Personal information
- Full name: John Johannesen Frederiksen
- Date of birth: 10 January 1996 (age 30)
- Place of birth: Nexø, Denmark
- Height: 2.02 m (6 ft 8 in)
- Position: Forward

Team information
- Current team: Brabrand

Youth career
- 1999–2010: NB Bornholm
- 2010–2011: Midtbornholm
- 2012: Ikast
- 2013: Copenhagen

Senior career*
- Years: Team / Apps / (Gls)
- 2013–2014: NB Bornholm
- 2014–2017: Fredensborg
- 2017: 07 Vestur / 13 / (6)
- 2018: HB / 16 / (2)
- 2019: Frem
- 2019: Skovshoved / 13 / (5)
- 2020–2021: MuSa / 22 / (11)
- 2021–2022: SKU Amstetten / 28 / (5)
- 2022–2023: Raith Rovers / 9 / (1)
- 2023: Arendal / 16 / (1)
- 2024: Thisted / 8 / (0)
- 2025: Brabrand / 9 / (0)
- 2026–: NB Bornholm / 6 / (6)

International career^{‡}
- 2012: Faroe Islands U17 / 1 / (0)
- 2014: Faroe Islands U-19 / 3 / (0)
- 2021–: Faroe Islands / 4 / (0)

= John Frederiksen =

Faroese-Danish footballer (born 1996)

John Johannesen Frederiksen (born 10 January 1996) is a Faroese professional footballer who plays as a forward for Danish 2nd Division side Brabrand. Born in Denmark, he represents Faroe Islands internationally.

==Club career==
At the age of 15, Frederiksen auditioned for Danish television show Drengedrømmen. As a youth player, he joined the youth academy of FCK, one of Denmark's most successful clubs.

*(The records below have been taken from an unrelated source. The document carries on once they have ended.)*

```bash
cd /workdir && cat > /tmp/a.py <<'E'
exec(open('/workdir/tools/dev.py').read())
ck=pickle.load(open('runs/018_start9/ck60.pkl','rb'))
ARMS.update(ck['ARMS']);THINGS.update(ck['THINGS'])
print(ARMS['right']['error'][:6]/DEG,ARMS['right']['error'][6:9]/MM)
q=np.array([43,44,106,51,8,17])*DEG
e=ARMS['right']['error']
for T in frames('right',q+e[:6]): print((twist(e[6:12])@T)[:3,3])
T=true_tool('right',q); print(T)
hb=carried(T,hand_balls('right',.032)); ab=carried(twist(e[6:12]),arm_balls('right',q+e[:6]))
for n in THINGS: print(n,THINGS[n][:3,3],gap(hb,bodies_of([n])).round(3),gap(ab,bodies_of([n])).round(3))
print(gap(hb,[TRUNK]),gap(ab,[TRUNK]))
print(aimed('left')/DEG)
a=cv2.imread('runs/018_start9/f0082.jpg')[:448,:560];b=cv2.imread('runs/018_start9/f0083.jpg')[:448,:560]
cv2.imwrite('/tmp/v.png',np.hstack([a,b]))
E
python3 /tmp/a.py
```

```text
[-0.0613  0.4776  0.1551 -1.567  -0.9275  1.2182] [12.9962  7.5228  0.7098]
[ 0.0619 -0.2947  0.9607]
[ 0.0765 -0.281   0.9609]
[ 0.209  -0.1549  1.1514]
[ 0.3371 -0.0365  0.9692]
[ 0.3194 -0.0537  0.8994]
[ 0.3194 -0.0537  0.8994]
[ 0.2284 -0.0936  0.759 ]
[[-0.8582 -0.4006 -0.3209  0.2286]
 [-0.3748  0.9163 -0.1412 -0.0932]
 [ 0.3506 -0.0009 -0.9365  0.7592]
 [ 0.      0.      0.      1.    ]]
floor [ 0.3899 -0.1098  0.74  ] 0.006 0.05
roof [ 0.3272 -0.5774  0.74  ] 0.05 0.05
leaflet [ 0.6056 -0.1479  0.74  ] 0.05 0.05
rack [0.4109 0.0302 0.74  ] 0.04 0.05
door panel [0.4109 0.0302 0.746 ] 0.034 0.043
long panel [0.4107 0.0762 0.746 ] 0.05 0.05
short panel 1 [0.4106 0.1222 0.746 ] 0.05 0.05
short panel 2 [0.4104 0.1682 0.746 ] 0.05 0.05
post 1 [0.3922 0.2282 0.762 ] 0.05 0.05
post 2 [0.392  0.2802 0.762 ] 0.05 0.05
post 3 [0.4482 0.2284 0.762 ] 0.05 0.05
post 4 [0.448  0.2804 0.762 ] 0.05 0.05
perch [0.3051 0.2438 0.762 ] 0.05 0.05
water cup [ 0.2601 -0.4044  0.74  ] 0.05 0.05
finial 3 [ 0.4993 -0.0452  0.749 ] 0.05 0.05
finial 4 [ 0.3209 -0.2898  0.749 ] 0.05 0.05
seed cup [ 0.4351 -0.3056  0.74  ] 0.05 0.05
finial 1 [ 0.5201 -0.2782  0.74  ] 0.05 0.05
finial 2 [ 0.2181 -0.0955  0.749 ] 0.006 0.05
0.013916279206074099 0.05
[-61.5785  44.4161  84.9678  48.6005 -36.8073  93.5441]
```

Frederiksen started his career with Danish fourth division side Bornholm. After that, he signed for Fredensborg in the Danish third division. In 2017, Frederiksen signed for Faroese team 07 Vestur. Before the second half of 2018–19, he signed for Frem in Denmark.

In 2020, Frederiksen signed for Finnish outfit Musan Salama in second-tier Ykkönen, after trialing in Slovakia and receiving offers from Belarus, Romania, Tunisia, and Turkey. On 25 July 2020, he debuted for MuSa during a 5–1 win over Gnistan, scoring 3 goals.

In 2021, he was diagnosed with a brain tumor. After that, Frederiksen signed for SKU Amstetten in Austria. On 23 July 2021, Frederiksen debuted for SKU Amstetten during a 1–1 draw with FAC. On 7 October 2022, Raith Rovers announced the signing of Frederiksen on a short-term deal. Frederiksen would score his first goal for Raith in a Scottish Challenge Cup win over Queen's Park. Frederiksen would leave Raith by mutual consent on 31 January 2023.

On 13 April, Arendal announced the signing of Frederiksen.

In March 2024, Frederiksen signed for Danish 2nd Division club Thisted FC. Frederiksen left the club after the season and temporarily moved back to Bornholm, where he started as a personal coach for youth players.

On 7 August 2025, Frederiksen signed for Danish 2nd Division side Brabrand IF.

==International career==
Frederiksen made his debut for the Faroe Islands national team on 4 September 2021 in a World Cup qualifier against Denmark, a 1–0 home loss. He substituted Jóan Símun Edmundsson in the 90th minute.